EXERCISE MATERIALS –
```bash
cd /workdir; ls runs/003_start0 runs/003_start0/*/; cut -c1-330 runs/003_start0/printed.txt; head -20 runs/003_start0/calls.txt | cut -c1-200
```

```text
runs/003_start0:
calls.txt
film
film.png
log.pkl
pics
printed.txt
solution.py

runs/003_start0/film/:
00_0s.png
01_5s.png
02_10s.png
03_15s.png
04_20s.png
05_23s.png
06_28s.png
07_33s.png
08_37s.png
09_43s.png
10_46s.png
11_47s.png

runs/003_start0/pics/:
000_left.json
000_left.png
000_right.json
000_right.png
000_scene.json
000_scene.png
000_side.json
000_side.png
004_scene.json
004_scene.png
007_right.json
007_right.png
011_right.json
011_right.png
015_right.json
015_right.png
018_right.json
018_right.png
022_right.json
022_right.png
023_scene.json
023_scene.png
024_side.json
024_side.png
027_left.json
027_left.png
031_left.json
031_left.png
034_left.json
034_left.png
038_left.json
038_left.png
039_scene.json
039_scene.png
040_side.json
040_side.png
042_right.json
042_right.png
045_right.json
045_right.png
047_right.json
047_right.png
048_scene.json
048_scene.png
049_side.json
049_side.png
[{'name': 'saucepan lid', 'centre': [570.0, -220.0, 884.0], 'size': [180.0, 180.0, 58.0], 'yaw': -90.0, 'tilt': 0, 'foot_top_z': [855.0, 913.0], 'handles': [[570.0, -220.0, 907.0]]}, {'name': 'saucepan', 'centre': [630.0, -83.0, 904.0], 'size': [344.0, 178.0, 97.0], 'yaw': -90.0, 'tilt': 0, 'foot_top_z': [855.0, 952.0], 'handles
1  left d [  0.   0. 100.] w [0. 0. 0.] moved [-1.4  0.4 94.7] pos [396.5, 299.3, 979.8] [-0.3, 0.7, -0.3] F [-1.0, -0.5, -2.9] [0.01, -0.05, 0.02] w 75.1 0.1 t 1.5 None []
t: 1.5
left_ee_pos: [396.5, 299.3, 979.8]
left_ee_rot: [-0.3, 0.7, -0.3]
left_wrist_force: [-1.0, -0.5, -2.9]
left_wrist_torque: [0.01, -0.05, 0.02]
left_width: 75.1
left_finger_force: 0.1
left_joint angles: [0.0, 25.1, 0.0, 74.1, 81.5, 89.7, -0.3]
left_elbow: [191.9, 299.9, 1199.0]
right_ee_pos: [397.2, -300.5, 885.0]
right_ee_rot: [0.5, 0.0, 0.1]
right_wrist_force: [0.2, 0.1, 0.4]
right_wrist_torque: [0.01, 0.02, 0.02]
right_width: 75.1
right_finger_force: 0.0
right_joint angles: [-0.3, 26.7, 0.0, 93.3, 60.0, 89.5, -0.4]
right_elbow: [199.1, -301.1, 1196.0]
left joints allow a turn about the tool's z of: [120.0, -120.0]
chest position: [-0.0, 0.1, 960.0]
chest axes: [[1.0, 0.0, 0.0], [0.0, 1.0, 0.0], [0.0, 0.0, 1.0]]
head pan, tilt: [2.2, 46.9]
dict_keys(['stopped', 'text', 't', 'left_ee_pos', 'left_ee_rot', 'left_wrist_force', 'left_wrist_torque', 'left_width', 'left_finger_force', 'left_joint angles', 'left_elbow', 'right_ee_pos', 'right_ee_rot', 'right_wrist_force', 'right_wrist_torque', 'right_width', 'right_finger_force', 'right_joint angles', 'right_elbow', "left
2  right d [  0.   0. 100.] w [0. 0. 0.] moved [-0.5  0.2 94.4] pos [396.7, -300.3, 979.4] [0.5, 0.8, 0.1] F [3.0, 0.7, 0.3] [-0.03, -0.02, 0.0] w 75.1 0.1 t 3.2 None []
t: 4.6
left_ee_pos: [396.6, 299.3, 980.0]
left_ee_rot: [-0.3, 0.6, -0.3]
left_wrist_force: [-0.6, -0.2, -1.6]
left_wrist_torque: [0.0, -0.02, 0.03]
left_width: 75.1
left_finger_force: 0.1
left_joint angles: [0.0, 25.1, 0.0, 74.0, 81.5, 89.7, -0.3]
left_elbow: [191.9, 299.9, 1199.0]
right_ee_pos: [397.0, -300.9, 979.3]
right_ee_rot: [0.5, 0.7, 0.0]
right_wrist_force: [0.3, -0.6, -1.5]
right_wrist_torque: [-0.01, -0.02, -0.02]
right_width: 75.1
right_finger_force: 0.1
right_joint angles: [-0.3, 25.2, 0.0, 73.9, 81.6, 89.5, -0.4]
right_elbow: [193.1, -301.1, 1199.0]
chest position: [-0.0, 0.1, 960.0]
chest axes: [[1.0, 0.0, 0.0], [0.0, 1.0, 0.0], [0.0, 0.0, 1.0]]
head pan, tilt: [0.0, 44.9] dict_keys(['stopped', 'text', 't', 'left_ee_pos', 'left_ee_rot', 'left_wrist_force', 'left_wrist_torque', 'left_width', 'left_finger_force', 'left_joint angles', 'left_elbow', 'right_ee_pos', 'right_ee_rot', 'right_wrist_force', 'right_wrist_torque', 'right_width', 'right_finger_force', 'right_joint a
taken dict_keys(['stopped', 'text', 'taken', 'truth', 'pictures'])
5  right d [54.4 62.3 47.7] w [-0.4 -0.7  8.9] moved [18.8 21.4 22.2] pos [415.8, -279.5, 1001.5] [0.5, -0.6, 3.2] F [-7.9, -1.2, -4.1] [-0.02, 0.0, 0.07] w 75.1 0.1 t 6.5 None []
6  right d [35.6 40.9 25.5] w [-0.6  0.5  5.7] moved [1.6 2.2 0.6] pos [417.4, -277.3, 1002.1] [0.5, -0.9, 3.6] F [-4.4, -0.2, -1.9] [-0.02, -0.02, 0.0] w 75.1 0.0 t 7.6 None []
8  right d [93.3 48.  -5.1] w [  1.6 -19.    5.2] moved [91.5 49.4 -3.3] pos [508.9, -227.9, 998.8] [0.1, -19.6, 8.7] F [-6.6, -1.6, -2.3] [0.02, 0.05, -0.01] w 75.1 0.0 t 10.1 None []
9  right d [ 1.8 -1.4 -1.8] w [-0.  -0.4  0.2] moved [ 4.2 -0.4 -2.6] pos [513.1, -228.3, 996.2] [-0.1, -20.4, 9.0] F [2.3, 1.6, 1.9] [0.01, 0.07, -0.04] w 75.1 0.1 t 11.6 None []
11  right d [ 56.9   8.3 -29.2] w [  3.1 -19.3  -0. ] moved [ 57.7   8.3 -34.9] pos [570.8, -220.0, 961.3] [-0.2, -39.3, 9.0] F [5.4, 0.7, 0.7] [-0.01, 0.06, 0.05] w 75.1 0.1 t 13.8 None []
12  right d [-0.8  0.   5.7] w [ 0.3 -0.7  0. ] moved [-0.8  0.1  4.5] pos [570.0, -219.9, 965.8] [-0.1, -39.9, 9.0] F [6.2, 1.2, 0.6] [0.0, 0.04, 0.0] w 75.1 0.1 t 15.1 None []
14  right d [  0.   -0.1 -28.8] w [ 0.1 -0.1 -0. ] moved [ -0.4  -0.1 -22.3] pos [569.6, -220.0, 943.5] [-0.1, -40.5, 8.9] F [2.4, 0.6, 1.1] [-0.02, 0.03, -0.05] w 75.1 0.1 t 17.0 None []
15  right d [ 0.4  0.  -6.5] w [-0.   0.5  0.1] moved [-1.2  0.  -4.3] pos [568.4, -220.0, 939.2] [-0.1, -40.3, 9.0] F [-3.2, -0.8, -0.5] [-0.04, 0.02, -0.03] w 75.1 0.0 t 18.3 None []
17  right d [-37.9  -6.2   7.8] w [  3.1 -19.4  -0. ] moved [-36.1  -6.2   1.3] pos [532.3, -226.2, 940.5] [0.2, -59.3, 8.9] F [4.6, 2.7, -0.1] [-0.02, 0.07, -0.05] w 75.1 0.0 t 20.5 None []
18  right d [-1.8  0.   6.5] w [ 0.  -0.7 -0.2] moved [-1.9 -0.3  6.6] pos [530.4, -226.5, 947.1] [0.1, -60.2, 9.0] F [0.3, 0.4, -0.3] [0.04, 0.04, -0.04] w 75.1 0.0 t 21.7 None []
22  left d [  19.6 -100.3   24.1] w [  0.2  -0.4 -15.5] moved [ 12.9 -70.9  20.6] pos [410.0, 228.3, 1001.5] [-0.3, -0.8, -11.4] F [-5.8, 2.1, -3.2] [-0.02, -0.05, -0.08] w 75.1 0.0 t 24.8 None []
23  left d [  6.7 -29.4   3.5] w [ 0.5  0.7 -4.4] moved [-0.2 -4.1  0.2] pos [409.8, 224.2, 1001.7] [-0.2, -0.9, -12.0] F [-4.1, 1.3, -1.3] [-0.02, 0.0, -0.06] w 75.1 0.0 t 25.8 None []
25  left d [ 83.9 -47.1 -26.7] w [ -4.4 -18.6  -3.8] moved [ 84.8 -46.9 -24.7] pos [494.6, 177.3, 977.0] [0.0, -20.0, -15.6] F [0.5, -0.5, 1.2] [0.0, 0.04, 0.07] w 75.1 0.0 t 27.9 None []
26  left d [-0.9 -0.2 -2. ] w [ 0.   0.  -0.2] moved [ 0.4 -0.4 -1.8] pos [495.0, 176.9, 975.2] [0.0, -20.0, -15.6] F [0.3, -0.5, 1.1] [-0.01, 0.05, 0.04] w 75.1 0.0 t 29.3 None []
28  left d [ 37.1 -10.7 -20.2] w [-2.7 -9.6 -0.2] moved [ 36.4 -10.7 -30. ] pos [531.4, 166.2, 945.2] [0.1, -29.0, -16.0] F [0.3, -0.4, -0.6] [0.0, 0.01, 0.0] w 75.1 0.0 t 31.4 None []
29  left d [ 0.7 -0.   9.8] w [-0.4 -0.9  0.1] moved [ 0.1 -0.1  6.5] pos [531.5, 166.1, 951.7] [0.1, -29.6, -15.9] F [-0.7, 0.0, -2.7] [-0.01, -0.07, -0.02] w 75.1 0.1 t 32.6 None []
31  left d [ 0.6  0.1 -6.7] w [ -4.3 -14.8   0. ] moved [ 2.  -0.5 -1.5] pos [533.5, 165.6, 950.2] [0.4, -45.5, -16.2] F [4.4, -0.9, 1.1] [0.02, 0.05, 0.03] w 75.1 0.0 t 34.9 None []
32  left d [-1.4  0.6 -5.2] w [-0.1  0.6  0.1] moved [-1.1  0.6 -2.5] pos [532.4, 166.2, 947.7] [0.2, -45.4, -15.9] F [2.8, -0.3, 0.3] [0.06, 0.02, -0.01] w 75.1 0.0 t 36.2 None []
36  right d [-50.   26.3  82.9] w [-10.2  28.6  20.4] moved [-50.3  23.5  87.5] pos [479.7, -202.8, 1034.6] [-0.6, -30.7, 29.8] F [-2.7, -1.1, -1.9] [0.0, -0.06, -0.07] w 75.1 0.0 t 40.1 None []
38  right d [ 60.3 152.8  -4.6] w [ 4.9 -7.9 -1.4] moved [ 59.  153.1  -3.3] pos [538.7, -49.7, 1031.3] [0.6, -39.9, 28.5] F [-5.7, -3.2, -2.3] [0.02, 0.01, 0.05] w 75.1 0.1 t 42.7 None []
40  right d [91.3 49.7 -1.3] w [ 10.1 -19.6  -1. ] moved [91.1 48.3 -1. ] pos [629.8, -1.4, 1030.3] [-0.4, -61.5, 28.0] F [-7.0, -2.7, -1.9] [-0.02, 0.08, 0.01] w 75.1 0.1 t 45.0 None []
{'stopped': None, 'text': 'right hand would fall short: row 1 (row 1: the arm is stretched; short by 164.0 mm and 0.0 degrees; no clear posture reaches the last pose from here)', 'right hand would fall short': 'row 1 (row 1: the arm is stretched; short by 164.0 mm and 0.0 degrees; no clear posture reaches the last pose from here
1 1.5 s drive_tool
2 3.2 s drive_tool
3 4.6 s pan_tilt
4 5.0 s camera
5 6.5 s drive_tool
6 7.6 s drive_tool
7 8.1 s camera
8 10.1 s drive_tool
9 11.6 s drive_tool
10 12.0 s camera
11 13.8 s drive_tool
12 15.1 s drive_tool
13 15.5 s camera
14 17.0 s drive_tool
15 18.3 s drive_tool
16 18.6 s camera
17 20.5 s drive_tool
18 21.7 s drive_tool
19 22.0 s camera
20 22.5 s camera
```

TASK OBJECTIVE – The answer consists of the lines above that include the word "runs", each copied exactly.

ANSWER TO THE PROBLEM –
cd /workdir; ls runs/003_start0 runs/003_start0/*/; cut -c1-330 runs/003_start0/printed.txt; head -20 runs/003_start0/calls.txt | cut -c1-200
runs/003_start0:
runs/003_start0/film/:
runs/003_start0/pics/:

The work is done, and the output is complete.